In case you’ve missed it, Chapel Hill’s got a housing issue.

The supply of affordable rental housing in town is limited. Demand for housing is high in Chapel Hill-Carrboro, which tends to drive up costs; new housing projects have generally been high-rent; and existing affordable units don’t necessarily meet the needs of the people seeking them.

Meanwhile, another twist: developers keep buying up affordable complexes, renovating them into swankier digs, and renting them back out at much higher rates. In Carrboro, Abbey Court got bought out last year; the new owners renamed it Collins Crossing and immediately started making renovations (good) and jacking up rates (bad). Similar situation at Colony Apartments (now The Park) in Chapel Hill, which is slated to be replaced—and now there’s also a proposal on the table to redevelop Timber Hollow Apartments, just off MLK Boulevard. In all three cases, a similar story: new developer comes in, boots out the existing tenants, revamps the place, brings in new tenants and charges them more.

So far, that’s really only affected “affordable” housing, on the lower end of the rent scale.

But is the scale sliding up? Is this about to start affecting mid-range housing too?

I ask because this same thing is about to happen to me. And several hundred other people too, I think.

My roommate and I live in a mid-range apartment complex in Chapel Hill. We’ve been there for two years and love it. We pay $1000 per month, split two ways—not an “affordable” unit, in the technical sense of the term, but definitely on the high end of what we can afford. (This year, at least, about 40 percent of my paycheck goes to rent.)

In October it got bought by a developer. We didn’t think anything of it.

Then yesterday I got news. When I stopped by the front office to renew our lease, the folks there told me the developer is planning major renovations—so no lease renewals, everyone switches to a monthly contract when their lease is up (which for us is December), and sometime after that they’re going to order us to vacate. At that point, they’ll renovate the unit and rent it back out again—for a significantly higher rate, of course. Almost certainly too high for us—even if we wanted to move back after being forced to move out in the first place.

And that’s it. We’ve just been priced out of our own home.

(By the way, there are 248 units in this complex. I can’t say for sure, but I assume they’ll all be affected.)

I don’t want to name names yet. Plans are still in the works, details are still sketchy, and I’m actually not even supposed to know what I know. (I only found out because I stopped by to renew our lease, and at that point they had to tell me.)

But if I was told correctly, then I think this is a new twist in Chapel Hill’s housing issue, or at least one that hasn’t really been publicized: it’s not just the “affordable” apartments that are being revamped into luxury units—it’s the mid-range apartments too.

I’m not terribly upset about it, at least not now that the initial shock has worn off. This is, I suppose, the downside of apartment living: it’s somebody else’s place you’re living in. Within certain limits, they can kick you out and jack up the rates whenever they want. And if we’re being honest, it is an older apartment building. We love it, but I guess you could argue it’s due for a makeover.
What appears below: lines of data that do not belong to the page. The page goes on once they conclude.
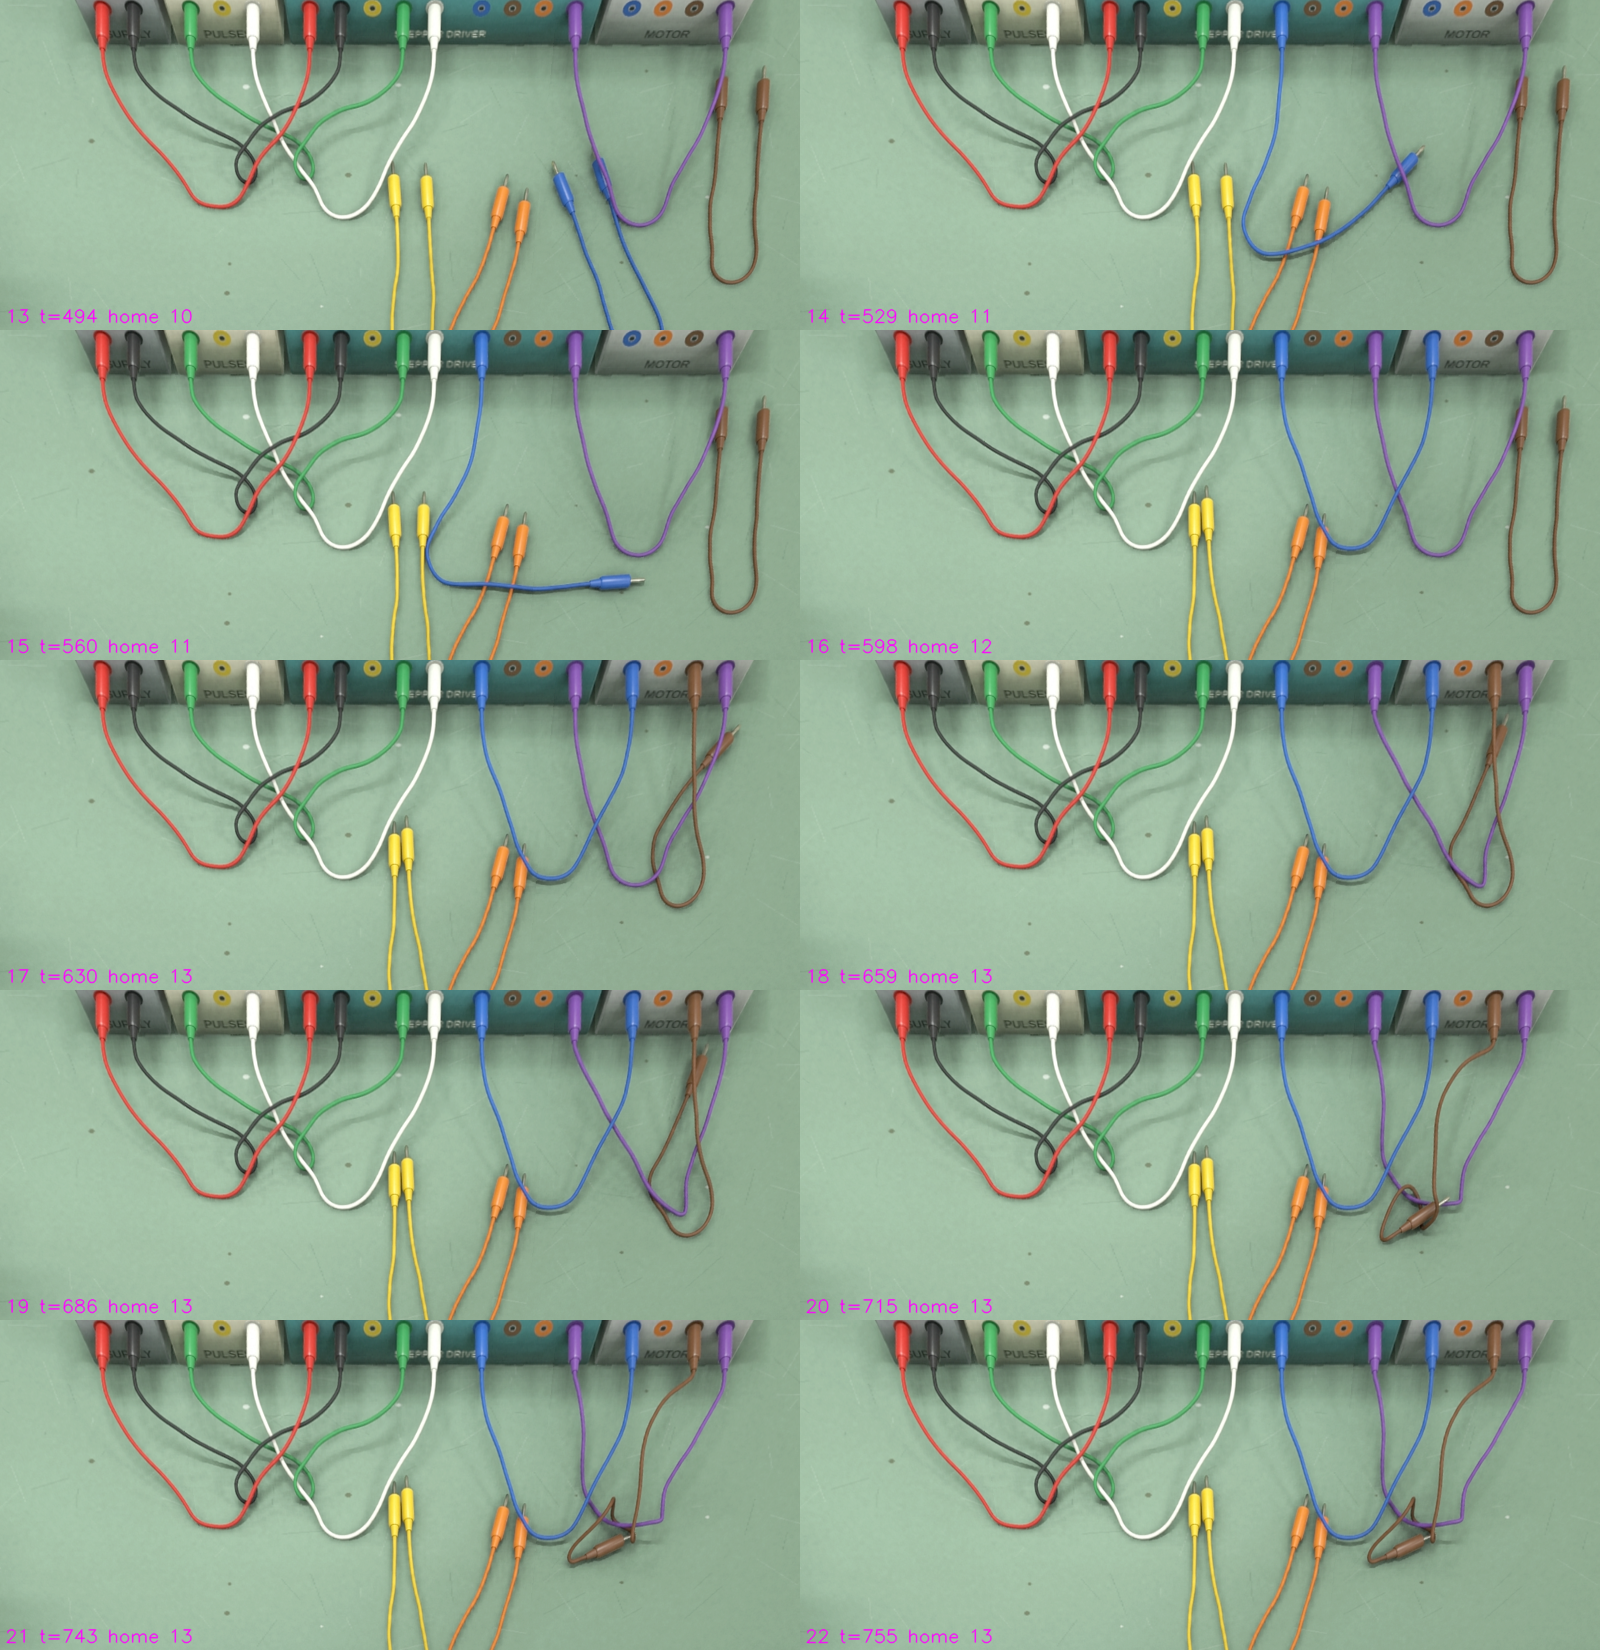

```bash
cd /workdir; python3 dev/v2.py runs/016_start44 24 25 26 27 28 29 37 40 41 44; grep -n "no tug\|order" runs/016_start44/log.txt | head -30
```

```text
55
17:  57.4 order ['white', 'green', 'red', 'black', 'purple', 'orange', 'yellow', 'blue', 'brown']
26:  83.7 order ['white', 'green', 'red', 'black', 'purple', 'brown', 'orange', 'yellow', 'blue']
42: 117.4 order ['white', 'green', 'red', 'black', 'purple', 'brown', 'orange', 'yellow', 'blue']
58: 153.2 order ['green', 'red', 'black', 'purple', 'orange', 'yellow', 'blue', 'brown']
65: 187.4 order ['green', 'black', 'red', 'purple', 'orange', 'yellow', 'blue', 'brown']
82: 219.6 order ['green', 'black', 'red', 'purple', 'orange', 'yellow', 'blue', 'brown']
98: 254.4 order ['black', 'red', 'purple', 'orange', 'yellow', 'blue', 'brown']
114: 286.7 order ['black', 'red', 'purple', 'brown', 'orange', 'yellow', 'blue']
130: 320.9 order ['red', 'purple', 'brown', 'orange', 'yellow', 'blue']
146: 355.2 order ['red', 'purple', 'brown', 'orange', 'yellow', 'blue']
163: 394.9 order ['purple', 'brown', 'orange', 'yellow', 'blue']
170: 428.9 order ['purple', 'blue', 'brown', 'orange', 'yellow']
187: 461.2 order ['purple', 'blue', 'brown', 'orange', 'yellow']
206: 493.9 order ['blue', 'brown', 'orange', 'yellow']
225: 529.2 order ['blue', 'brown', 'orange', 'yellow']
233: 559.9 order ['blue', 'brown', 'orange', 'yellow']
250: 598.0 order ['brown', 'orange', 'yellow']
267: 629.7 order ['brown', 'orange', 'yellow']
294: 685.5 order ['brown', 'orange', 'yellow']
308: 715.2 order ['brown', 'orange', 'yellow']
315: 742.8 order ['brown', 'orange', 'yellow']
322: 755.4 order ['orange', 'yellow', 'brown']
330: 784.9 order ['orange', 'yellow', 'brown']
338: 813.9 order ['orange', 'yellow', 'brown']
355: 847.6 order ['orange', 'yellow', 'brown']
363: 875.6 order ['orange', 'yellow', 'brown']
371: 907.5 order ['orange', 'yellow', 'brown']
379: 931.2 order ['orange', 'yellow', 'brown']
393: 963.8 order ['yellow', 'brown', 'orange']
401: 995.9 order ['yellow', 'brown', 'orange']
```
But now, for me, the annoying frustrating irritating process of apartment-hunting begins again. And I assume that process will also begin, sometime in the next 12 months or so, for most if not all of the residents in these 200-plus units.

That’s bad enough.

Add to that the existential shock of being told that—through no fault of your own—you’re going to have to leave the place you’ve come to think of as your home.

That’s bad enough too—and it’s an experience that more and more Chapel Hill/Carrboro residents seem to be having these days. I’ve mentioned Abbey Court and Colony Apartments on the rental side; let’s also not forget the longtime residents of the Northside neighborhood who got priced out when the student rental influx pushed up property taxes.

And so I think this is something worth paying attention to. It’s possible this could just turn out to be a one-time thing: an older apartment complex getting a needed renovation, no larger issue involved. But I’m worried that it also could be a signal of something larger happening in Chapel Hill: a growing scarcity of mid-range rental units as well, not just units officially designated as “affordable.”

And if that turns out to be true—if the high-end luxury stuff is all that’s left—

Well. I can’t think about that right now. I have to look for a new apartment.

I visited two complexes today. Both of them are out of our price range.